Selling your law firm is not a one-and-done, it’s a process, said Tom Lenfestey, managing member of Raleigh-based The Law Practice Exchange. Speaking at a CLE entitled, “Law Firm Succession: Secrets to A Successful Transition or Sale of a Law Practice” hosted by Lawyers Mutual, Lenfestey said the process can take anywhere from six months to five years.
“You can’t just toss your keys on the desk and leave,” he said. “The seller needs to take time to introduce the buyer to the practice’s clients, judges and other attorneys. The buyer should be someone who will fit well into the local community. It’s your legacy, you built it, and it’s your reputation.”
The buyer also needs transition time to get familiar with the practice’s case management system and office operations. A well-executed transition plan preserves the client and professional goodwill of the practice.
The sale of a law firm is a process dependent upon the training of and transitioning to a prospective buyer. This is why it is important to create a transition culture at your firm.
“You need to set a culture for transition,” added Camille Stell, vice president for client services for Lawyers Mutual. “The first people you need to talk with are your family. Then gather your team which might include your transactions attorney, your financial adviser, your CPA and law practice consultant and a broker.”
“A successful transition plan should include an efficient exit planning process, a facilitator to drive the process, a written plan and a plan for implementation and accountability,” explained Rachel Blunk an attorney with Sharpless & Stavola, P.A.
Creating a culture for transition is key to preparing your firm for transfer to a potential buyer.
There are a multitude of motivations someone may have for purchasing a law firm and as such potential buyers come in many forms.
“The attorney selling their practice probably already knows the buyer. It might be a partner or an associate,” said Lenfestey.
Recent law school graduates are potential buyers, said Julie Beavers, director for career services at Campbell Law School.

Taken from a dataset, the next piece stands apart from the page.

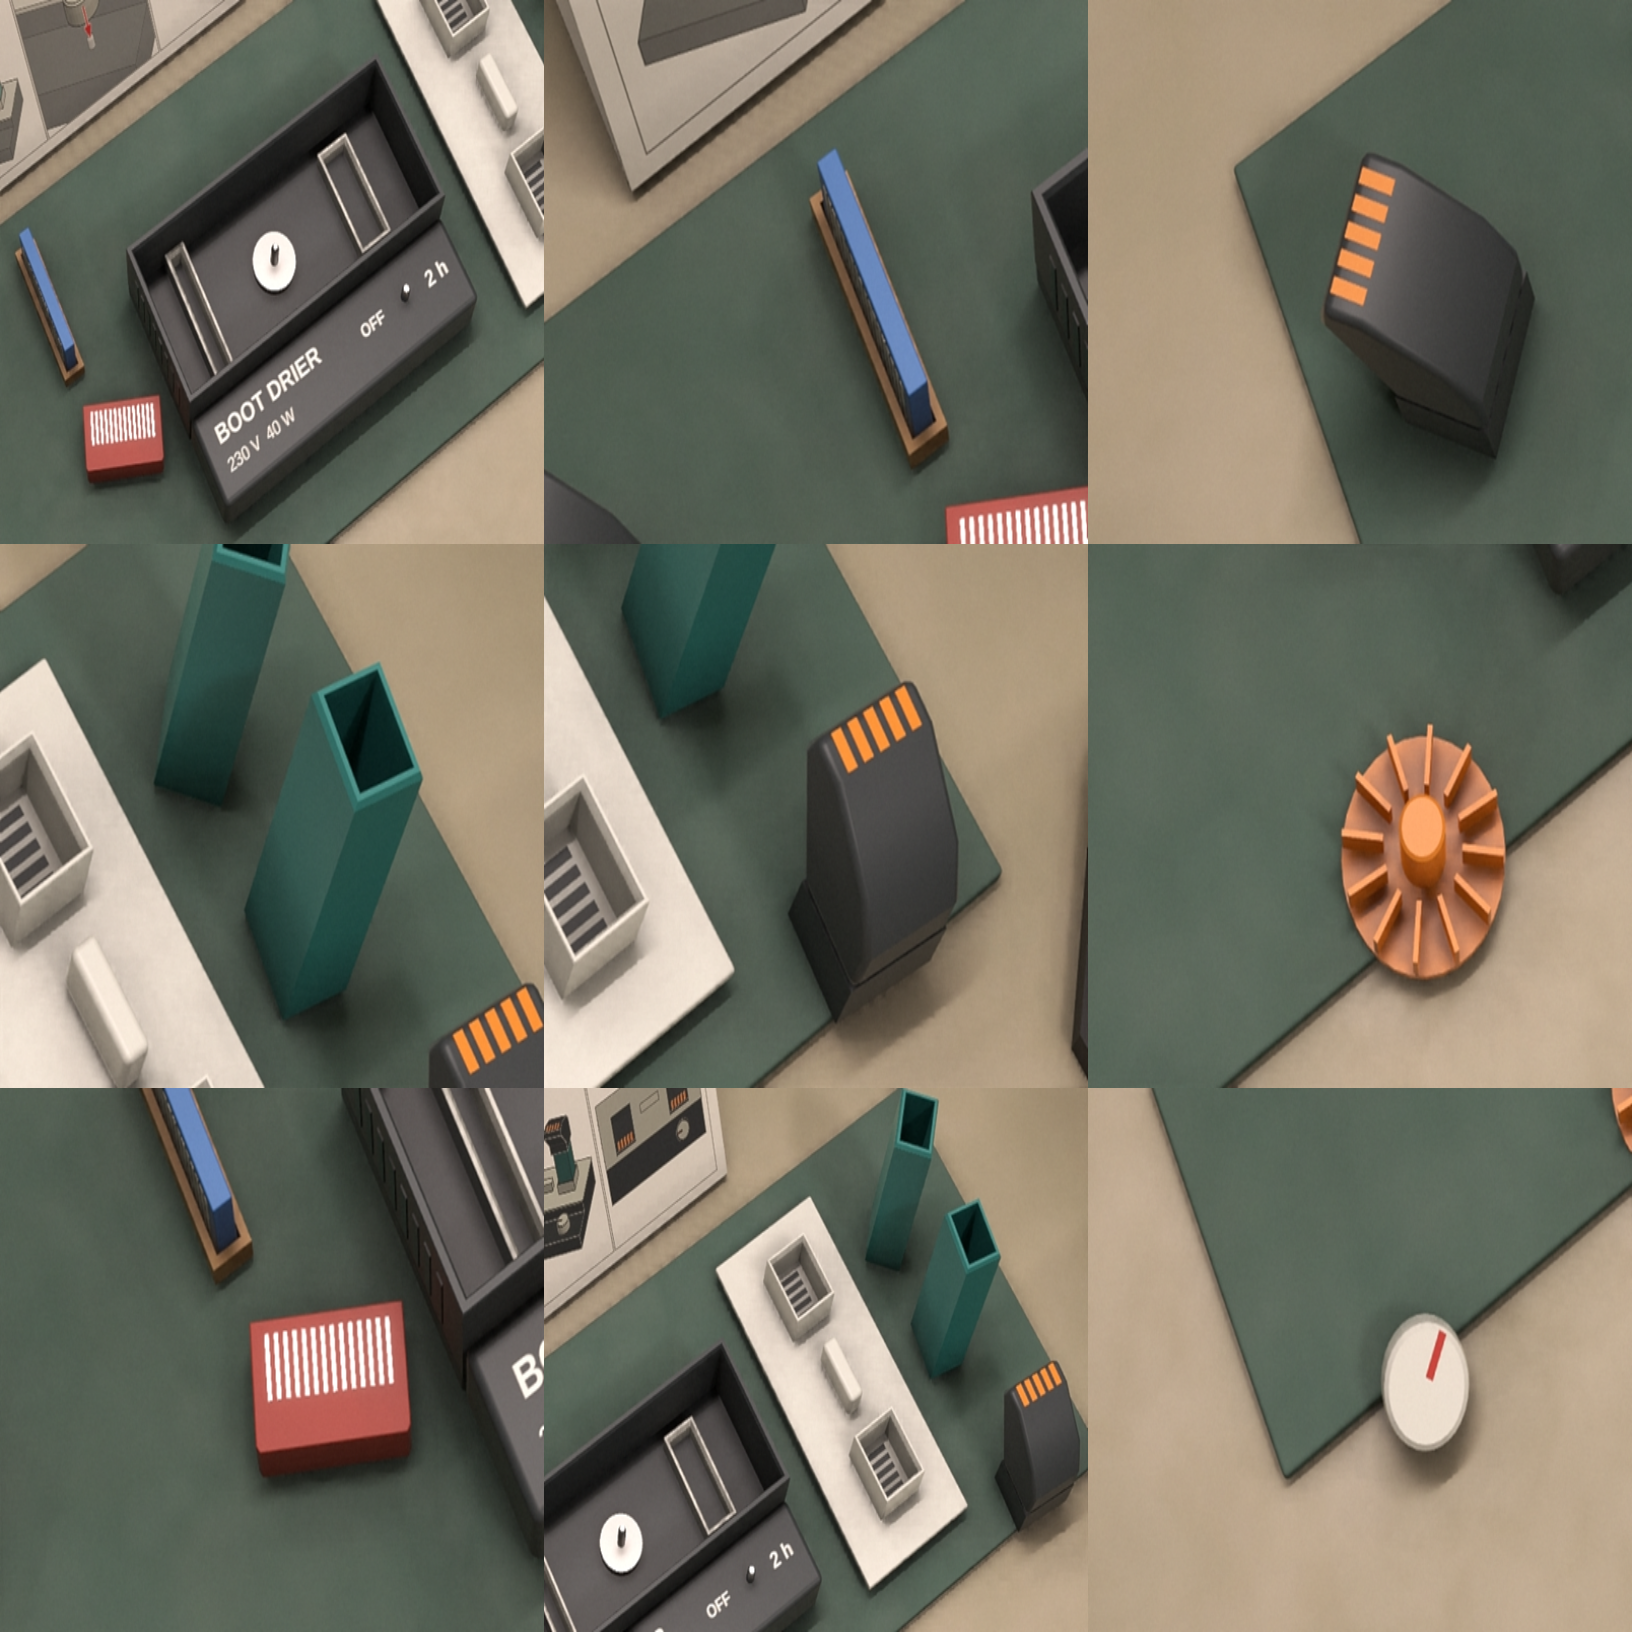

“Recent law school graduates are looking for mentorship and training in the buy-sell transaction. But you also have to understand their financial situation coming out of law school. Some graduates are saddled with significant education debt,” said Beavers. “The ideal candidate may be a recent law school graduate who is on their second career. They have business savvy, access to capital, and their major life decisions such as getting married, having kids and home ownership are behind them.”
“Pricing your firm begins with looking at what the buyer could take out of the firm. Then the value is between one and four times that cash flow,” said Lenfestey.
“The price for a small practice is influenced by the firm’s value drivers including human capital, the customer base and the product or service offered by the firm,” said Blunk.
“The buyer wants to know if they can grow and expand on your practice. The buyer’s motivations rule the day,” said Lenfestey. “Other factors include how streamlined the office setup is and how organized the financial statements are.”
His final piece of advice to sellers, “Don’t wind down your practice then try to sell your firm. As cash goes down, so does the value of your practice. You should have a plan and start sooner than later.”